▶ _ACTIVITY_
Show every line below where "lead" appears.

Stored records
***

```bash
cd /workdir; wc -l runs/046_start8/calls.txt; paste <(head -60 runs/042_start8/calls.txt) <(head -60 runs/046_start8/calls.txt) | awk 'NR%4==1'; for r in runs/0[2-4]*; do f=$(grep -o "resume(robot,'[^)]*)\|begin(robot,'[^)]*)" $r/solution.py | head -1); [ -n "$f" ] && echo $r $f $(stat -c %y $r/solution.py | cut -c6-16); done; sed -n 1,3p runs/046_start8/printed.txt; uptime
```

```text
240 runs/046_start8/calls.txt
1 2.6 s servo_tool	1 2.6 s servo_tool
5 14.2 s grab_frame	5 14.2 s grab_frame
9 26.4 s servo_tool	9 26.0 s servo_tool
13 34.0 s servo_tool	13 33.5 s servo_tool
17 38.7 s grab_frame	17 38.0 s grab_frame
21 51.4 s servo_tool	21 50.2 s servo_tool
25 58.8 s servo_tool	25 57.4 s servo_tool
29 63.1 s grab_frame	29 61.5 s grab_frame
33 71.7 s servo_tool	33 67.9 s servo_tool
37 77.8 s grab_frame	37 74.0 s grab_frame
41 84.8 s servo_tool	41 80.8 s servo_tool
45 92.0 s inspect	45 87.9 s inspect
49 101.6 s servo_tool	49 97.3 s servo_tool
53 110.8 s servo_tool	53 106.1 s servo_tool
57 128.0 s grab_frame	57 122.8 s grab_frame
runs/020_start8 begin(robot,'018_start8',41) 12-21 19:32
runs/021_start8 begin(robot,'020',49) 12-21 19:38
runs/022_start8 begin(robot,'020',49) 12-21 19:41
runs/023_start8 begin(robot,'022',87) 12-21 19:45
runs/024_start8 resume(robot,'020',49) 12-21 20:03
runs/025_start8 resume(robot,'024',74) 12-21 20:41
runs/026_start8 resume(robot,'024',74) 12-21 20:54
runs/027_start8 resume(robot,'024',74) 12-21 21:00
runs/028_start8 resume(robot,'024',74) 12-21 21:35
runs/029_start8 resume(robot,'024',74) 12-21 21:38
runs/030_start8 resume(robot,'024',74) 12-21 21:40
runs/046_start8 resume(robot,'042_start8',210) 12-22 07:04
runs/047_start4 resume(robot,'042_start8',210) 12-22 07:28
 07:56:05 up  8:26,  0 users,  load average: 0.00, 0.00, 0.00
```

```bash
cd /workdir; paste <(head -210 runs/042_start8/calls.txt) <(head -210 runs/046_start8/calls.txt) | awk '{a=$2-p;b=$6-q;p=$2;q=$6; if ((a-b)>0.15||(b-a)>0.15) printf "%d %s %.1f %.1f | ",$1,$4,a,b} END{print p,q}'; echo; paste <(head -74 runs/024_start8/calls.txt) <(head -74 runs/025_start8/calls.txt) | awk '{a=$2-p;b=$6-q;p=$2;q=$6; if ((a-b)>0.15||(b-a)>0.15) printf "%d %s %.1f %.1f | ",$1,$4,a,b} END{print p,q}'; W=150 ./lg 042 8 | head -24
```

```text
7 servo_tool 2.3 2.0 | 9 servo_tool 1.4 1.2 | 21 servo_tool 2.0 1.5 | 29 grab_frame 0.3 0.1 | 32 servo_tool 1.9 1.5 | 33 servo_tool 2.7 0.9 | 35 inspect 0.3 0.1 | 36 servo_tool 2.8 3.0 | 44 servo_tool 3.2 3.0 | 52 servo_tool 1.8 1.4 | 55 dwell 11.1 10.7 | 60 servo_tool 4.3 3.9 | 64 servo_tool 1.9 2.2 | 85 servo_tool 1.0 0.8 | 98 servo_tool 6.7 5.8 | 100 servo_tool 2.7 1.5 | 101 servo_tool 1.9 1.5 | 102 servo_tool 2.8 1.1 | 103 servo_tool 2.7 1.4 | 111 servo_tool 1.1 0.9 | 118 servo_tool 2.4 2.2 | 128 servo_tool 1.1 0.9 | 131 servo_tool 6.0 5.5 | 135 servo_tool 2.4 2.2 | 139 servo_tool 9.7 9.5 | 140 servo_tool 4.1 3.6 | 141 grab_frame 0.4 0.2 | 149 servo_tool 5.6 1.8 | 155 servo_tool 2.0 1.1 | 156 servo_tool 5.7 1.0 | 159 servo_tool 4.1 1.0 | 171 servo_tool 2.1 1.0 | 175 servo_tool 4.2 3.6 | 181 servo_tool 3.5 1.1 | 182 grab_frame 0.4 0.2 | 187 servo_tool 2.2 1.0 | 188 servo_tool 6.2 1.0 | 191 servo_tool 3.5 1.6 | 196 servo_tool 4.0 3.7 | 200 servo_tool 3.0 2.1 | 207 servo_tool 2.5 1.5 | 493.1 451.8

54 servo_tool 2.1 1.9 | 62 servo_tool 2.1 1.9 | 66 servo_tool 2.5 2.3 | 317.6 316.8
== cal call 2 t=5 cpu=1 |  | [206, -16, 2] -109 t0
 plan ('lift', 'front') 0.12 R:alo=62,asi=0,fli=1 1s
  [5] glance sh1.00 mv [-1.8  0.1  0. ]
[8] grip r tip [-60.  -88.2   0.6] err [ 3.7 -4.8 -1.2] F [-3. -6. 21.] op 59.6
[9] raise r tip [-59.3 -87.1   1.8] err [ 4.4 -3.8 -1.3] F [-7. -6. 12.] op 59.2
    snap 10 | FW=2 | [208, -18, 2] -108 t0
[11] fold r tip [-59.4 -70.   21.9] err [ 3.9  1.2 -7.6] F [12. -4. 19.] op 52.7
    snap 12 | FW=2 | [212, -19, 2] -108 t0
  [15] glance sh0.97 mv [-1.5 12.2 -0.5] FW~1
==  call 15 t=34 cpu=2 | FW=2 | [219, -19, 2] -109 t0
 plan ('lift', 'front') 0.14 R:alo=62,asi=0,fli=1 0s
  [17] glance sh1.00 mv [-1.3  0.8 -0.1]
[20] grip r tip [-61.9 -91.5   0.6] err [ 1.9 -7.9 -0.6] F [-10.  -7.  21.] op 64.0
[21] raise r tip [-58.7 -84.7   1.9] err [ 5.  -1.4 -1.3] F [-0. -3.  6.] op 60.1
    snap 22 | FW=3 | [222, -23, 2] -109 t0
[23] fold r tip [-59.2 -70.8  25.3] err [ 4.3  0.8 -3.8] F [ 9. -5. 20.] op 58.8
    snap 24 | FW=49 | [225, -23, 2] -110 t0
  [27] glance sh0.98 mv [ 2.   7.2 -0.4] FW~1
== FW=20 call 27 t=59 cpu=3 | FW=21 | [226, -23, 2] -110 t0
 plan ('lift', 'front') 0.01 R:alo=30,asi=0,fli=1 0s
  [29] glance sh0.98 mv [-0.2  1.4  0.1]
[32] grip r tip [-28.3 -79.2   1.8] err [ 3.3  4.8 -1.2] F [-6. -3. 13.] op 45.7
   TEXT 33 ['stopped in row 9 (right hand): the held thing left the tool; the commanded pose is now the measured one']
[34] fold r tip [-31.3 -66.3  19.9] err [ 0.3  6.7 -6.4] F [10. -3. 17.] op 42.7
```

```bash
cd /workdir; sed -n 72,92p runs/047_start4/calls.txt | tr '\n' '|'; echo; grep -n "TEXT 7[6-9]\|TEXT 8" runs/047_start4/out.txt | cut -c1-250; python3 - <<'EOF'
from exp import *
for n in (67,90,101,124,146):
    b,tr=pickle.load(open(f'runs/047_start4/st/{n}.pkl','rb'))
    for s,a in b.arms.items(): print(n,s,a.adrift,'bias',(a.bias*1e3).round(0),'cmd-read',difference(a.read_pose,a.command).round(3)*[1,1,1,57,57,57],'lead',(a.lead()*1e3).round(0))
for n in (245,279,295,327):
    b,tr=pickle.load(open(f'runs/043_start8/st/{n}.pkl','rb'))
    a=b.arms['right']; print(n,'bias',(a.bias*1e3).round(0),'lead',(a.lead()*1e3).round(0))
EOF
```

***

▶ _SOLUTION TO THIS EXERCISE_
    for s,a in b.arms.items(): print(n,s,a.adrift,'bias',(a.bias*1e3).round(0),'cmd-read',difference(a.read_pose,a.command).round(3)*[1,1,1,57,57,57],'lead',(a.lead()*1e3).round(0))
    a=b.arms['right']; print(n,'bias',(a.bias*1e3).round(0),'lead',(a.lead()*1e3).round(0))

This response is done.